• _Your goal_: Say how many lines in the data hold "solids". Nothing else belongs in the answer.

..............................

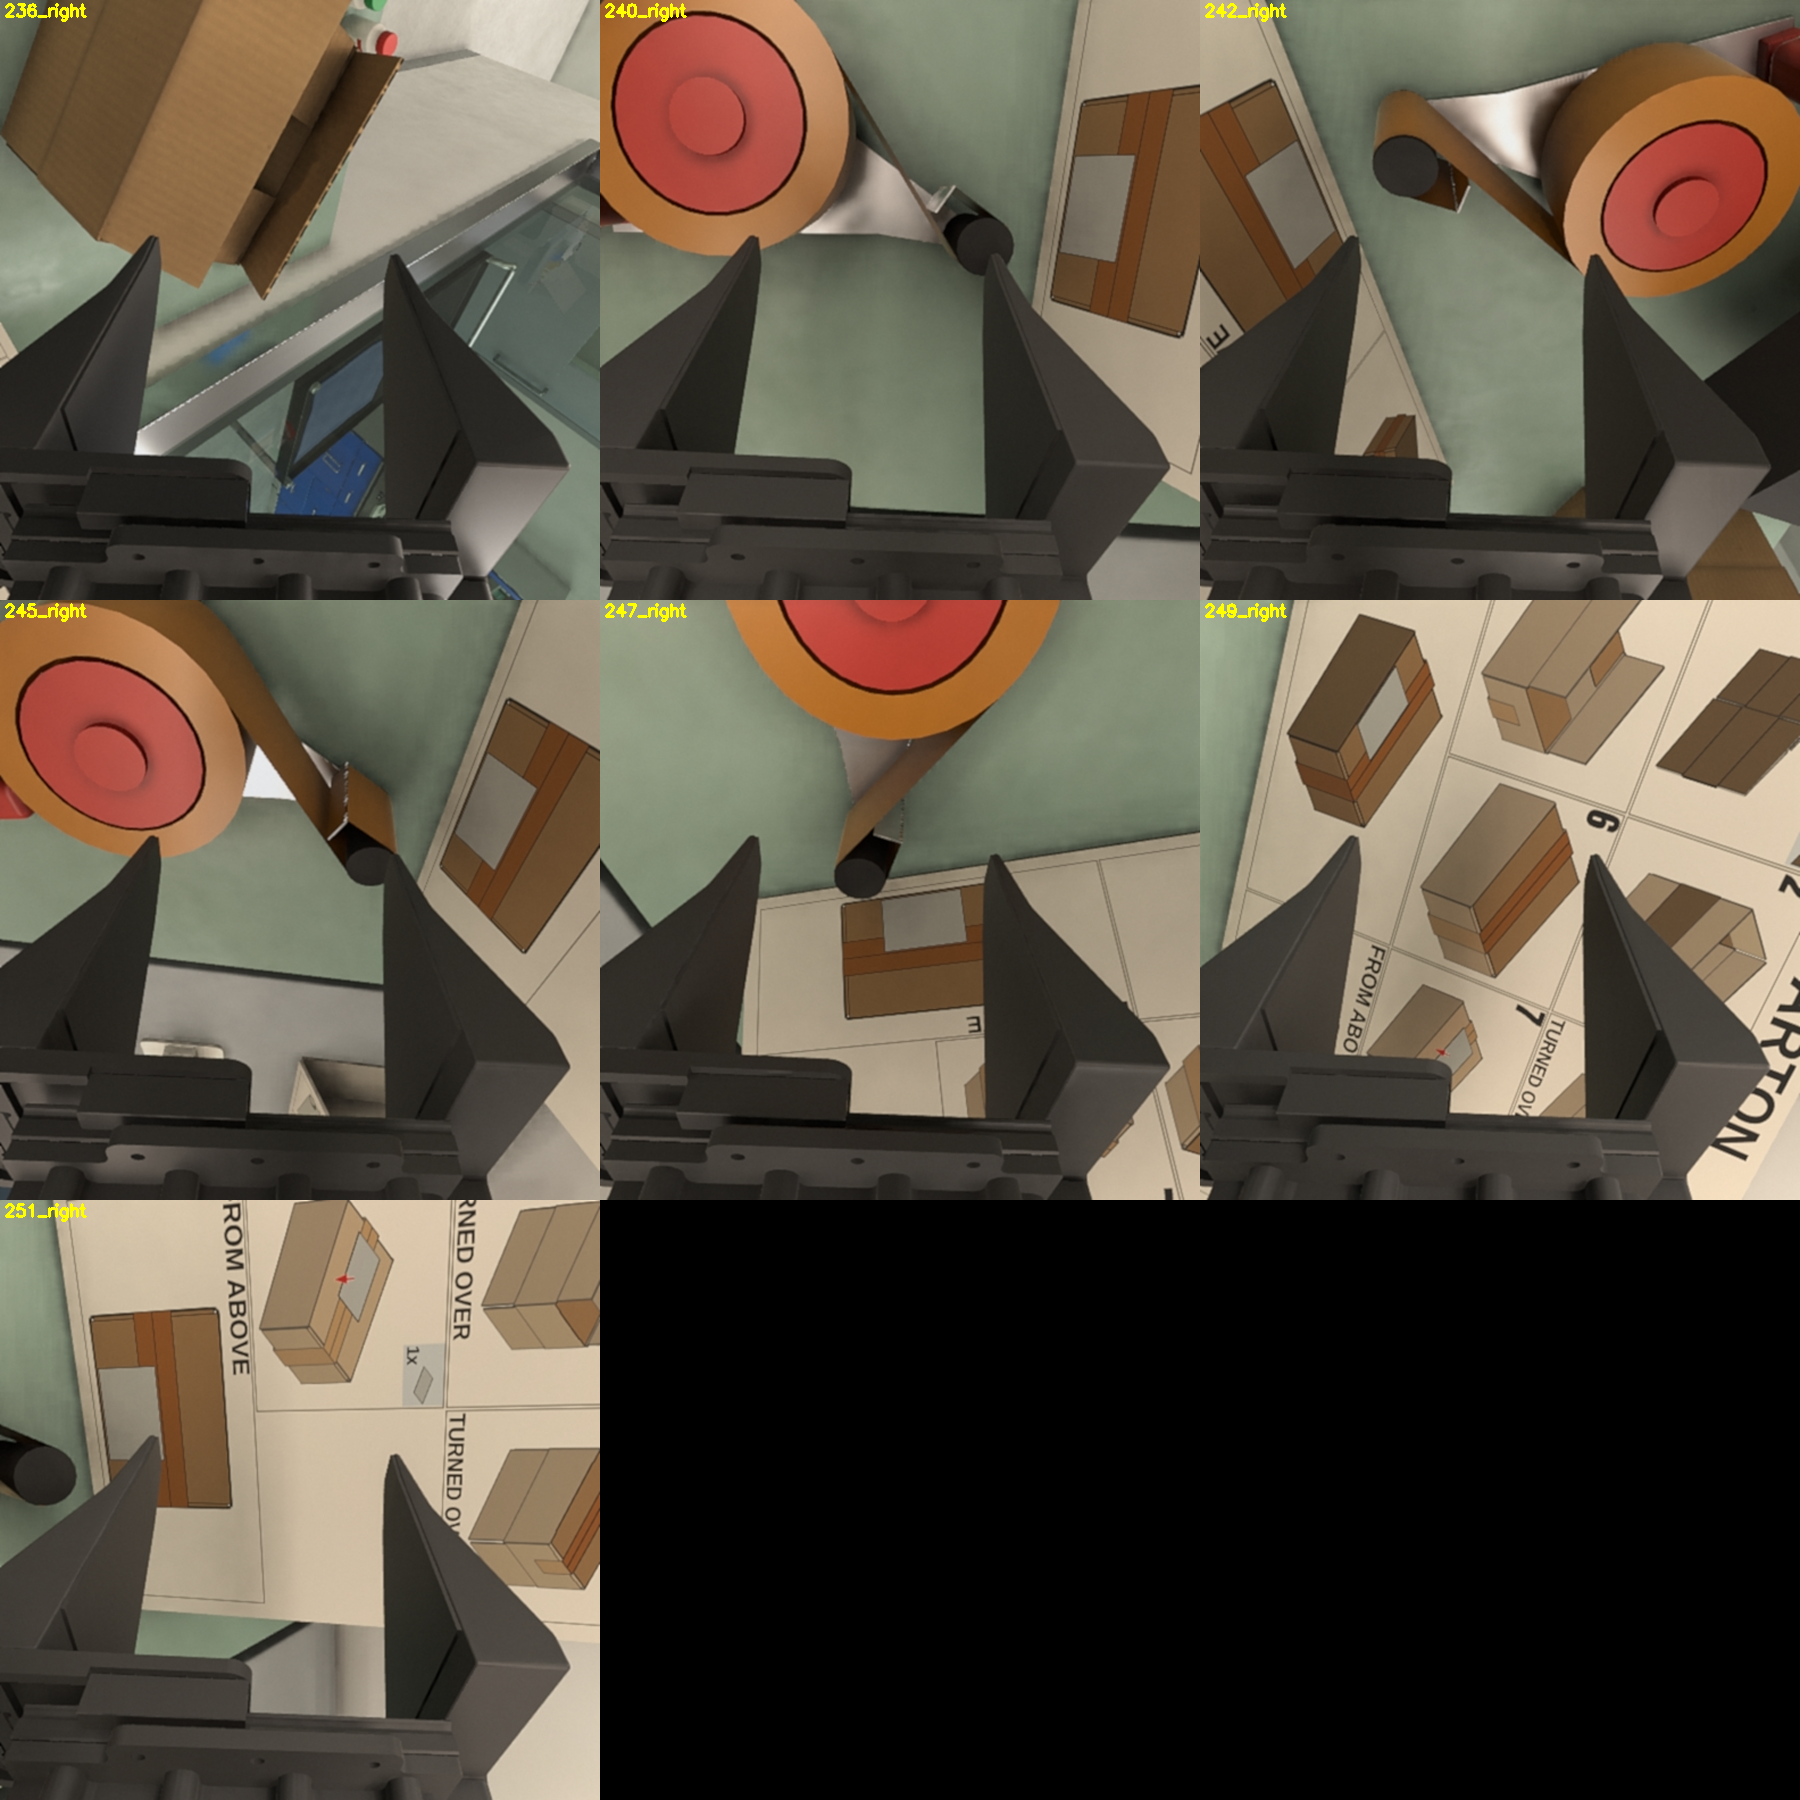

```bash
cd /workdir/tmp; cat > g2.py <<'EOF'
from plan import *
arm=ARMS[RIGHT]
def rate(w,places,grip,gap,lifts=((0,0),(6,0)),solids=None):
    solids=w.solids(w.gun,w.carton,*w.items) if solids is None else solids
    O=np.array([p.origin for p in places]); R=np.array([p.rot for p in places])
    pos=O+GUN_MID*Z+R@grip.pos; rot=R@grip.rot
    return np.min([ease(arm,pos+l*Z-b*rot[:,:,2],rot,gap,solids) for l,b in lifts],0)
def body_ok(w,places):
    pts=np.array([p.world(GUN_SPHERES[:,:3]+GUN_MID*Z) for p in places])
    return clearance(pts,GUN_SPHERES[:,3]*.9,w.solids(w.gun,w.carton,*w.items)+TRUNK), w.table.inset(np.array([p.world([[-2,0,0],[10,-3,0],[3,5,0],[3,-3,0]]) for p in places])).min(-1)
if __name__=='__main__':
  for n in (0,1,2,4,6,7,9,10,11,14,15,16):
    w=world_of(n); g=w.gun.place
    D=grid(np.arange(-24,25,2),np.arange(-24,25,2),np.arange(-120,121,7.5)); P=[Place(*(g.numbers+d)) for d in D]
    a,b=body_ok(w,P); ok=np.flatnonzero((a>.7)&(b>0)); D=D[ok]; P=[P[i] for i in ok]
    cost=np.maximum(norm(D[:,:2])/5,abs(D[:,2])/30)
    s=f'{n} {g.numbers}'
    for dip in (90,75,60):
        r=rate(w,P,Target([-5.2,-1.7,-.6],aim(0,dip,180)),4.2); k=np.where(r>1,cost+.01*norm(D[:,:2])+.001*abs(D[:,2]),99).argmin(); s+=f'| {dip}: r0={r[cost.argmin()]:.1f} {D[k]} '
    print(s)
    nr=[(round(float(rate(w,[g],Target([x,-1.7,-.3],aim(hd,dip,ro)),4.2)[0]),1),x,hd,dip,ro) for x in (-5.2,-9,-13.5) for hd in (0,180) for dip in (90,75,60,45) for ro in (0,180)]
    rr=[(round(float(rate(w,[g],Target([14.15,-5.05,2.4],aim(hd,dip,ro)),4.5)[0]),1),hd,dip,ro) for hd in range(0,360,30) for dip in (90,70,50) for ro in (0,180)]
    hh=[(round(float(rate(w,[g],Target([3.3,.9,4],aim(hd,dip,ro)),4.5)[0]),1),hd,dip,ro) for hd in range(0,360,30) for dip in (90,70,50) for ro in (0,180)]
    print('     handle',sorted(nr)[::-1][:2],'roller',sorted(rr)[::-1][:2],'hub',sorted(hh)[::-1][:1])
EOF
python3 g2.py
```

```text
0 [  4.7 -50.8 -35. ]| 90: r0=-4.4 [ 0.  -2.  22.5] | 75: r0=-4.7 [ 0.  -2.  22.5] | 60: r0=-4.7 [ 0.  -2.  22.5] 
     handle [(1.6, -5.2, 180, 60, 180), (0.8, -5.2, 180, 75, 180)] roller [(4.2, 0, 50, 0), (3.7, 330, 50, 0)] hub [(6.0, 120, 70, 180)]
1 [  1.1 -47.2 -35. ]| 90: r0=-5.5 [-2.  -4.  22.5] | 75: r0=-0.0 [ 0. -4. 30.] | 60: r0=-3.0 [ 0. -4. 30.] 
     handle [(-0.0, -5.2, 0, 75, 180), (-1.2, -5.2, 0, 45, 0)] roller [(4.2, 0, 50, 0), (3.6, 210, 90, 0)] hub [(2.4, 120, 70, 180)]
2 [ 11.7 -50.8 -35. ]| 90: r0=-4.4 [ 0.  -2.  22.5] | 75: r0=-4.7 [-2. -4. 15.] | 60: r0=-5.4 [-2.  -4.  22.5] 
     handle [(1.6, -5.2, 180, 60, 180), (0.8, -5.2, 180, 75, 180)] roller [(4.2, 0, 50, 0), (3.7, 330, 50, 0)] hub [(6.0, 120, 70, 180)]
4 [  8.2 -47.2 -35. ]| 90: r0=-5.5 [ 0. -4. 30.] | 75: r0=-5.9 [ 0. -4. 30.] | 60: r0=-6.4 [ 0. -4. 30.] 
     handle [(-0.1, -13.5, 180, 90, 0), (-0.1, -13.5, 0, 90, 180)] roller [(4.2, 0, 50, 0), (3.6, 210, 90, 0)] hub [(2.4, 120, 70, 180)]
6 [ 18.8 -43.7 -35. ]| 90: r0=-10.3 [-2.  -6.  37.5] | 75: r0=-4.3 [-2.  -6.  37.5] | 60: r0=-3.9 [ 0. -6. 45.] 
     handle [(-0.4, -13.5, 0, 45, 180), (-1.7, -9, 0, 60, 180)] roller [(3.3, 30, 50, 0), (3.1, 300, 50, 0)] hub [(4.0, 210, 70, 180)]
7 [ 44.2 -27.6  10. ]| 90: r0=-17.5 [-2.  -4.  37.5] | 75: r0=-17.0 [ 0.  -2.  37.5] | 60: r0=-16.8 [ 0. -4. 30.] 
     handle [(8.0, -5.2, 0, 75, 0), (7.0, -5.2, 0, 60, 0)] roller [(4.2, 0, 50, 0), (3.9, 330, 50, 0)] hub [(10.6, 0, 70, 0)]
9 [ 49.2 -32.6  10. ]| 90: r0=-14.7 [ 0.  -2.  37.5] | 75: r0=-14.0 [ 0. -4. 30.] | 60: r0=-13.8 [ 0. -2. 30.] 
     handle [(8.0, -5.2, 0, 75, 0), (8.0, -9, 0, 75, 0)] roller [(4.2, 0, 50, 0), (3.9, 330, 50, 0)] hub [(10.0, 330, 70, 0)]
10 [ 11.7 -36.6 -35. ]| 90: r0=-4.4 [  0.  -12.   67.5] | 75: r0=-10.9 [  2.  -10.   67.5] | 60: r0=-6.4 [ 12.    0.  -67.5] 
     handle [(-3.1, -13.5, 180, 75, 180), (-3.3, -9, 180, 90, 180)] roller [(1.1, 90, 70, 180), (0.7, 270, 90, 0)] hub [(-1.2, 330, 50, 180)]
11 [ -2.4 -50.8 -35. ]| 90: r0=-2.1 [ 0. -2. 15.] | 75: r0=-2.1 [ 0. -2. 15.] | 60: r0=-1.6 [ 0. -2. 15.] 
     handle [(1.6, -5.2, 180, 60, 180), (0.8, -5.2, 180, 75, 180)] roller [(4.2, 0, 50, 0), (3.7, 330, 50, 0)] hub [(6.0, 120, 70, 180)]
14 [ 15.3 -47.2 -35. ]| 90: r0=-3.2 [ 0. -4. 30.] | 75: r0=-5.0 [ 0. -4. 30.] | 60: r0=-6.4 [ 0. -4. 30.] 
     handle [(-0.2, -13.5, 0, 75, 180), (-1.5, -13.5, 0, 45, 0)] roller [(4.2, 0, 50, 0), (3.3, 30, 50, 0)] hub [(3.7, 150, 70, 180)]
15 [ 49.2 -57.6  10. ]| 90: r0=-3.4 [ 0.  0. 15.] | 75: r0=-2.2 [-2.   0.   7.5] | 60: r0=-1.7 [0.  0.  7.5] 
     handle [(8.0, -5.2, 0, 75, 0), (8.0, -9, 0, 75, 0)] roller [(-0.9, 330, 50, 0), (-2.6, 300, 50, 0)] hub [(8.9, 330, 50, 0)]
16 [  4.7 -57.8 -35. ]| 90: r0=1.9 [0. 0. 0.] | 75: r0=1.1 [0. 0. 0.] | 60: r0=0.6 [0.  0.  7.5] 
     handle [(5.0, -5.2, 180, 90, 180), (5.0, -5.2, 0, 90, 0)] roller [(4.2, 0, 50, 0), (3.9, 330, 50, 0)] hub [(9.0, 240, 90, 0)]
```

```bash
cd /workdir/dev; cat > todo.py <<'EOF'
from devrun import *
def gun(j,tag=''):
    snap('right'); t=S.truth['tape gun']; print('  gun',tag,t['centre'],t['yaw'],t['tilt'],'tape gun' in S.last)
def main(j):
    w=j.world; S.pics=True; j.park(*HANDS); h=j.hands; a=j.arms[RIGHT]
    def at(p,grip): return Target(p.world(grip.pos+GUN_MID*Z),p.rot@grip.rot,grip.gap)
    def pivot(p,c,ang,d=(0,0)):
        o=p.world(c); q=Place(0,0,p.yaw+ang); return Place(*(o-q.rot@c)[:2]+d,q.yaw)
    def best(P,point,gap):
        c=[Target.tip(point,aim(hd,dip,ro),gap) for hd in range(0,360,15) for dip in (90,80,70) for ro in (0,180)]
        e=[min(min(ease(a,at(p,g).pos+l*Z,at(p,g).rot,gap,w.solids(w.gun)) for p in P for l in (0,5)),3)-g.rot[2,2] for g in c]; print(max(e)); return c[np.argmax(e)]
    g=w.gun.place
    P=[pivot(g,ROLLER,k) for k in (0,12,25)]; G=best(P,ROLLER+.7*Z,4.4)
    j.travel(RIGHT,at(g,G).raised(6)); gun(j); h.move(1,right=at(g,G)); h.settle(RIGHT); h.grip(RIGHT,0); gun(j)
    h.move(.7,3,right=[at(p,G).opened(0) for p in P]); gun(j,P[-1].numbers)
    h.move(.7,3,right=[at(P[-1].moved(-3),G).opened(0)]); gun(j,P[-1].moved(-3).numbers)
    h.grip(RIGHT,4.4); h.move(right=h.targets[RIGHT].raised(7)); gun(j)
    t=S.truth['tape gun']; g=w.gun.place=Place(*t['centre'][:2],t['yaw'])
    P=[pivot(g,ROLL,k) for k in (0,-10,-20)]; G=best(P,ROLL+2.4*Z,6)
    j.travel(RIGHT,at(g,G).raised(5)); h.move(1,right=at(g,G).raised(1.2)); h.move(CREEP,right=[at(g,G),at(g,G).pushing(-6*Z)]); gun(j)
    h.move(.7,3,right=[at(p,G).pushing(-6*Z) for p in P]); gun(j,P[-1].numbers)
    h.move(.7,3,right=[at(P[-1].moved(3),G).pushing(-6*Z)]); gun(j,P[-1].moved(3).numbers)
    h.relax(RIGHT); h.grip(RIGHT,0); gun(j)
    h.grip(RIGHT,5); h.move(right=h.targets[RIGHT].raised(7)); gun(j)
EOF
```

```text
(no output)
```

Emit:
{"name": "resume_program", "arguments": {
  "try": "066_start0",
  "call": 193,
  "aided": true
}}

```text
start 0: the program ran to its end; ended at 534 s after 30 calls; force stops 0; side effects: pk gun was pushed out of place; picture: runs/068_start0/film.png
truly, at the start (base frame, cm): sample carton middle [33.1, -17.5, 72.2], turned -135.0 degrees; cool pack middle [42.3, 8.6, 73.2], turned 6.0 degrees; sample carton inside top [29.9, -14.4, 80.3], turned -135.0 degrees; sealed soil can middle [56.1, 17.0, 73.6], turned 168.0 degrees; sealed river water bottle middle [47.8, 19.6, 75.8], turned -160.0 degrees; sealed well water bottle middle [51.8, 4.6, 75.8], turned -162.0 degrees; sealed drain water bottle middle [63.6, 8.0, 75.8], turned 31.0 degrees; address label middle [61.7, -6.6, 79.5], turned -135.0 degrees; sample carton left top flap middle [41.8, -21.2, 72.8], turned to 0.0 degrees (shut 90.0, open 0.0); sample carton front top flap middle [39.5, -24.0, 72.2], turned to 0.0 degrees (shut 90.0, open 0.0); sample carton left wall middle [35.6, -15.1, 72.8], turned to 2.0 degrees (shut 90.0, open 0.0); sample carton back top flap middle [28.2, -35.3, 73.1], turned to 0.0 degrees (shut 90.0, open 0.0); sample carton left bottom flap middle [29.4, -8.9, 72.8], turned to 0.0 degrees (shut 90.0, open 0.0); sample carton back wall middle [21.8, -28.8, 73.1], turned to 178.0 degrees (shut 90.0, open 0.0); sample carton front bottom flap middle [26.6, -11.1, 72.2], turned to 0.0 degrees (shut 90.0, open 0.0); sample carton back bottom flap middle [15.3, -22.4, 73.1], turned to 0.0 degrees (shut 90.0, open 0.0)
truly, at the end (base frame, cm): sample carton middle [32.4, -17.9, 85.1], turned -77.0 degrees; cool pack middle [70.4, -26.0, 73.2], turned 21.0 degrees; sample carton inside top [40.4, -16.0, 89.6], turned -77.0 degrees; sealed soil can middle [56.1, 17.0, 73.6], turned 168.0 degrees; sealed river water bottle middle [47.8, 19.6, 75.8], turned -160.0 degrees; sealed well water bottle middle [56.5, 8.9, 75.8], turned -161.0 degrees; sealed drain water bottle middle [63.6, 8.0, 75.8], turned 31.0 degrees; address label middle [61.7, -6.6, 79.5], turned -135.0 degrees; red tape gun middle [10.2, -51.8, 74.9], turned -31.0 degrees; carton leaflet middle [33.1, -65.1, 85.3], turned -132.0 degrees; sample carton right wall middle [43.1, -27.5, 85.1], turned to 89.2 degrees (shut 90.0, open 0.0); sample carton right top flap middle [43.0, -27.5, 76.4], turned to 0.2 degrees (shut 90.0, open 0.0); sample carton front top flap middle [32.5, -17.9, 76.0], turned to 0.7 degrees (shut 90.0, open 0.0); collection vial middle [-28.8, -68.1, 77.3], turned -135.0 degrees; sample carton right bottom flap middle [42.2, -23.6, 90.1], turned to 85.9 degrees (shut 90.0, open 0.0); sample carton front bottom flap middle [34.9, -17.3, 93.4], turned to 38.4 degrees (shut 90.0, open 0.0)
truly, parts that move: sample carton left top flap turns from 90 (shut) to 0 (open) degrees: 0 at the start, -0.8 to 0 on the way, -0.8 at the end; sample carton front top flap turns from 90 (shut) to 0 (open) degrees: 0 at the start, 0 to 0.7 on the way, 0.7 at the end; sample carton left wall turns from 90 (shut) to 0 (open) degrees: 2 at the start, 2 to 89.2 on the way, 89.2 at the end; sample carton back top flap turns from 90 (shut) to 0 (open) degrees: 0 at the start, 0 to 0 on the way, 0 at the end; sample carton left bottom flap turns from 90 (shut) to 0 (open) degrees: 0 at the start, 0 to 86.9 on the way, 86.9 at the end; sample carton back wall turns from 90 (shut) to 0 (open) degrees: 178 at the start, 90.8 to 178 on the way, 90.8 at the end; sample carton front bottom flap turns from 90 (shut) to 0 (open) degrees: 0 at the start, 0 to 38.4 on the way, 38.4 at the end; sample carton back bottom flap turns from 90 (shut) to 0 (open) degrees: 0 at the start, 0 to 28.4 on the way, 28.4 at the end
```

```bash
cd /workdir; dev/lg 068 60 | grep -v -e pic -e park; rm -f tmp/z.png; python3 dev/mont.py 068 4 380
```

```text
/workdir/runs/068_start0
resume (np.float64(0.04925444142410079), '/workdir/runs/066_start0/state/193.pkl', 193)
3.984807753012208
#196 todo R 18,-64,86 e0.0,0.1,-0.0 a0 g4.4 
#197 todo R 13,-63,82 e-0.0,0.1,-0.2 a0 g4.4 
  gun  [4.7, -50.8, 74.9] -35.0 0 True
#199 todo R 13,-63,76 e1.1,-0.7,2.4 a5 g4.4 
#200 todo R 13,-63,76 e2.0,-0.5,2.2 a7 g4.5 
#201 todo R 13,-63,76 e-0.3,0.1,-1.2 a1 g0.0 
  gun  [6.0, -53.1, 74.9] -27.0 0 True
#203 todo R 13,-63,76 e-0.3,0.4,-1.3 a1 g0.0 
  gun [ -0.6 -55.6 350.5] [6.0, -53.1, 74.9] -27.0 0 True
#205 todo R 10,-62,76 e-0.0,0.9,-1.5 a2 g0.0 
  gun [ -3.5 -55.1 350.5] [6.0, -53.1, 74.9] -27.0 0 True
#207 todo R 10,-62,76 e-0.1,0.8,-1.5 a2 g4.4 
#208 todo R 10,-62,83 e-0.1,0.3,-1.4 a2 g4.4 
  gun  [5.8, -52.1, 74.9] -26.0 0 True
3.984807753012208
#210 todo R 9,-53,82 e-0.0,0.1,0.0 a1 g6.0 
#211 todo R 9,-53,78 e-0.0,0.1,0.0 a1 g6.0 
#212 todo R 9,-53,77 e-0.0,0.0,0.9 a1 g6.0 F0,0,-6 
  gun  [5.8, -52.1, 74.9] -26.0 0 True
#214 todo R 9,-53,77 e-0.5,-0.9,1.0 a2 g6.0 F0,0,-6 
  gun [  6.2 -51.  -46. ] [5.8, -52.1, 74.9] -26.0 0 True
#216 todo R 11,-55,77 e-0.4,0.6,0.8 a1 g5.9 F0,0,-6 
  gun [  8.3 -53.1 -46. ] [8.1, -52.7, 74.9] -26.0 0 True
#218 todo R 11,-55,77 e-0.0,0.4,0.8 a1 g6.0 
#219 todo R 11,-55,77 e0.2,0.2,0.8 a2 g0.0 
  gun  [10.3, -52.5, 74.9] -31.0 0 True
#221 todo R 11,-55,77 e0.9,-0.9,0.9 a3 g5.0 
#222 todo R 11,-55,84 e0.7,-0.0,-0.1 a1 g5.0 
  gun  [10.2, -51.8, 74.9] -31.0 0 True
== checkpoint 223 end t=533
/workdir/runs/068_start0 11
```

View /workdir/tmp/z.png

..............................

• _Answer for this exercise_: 5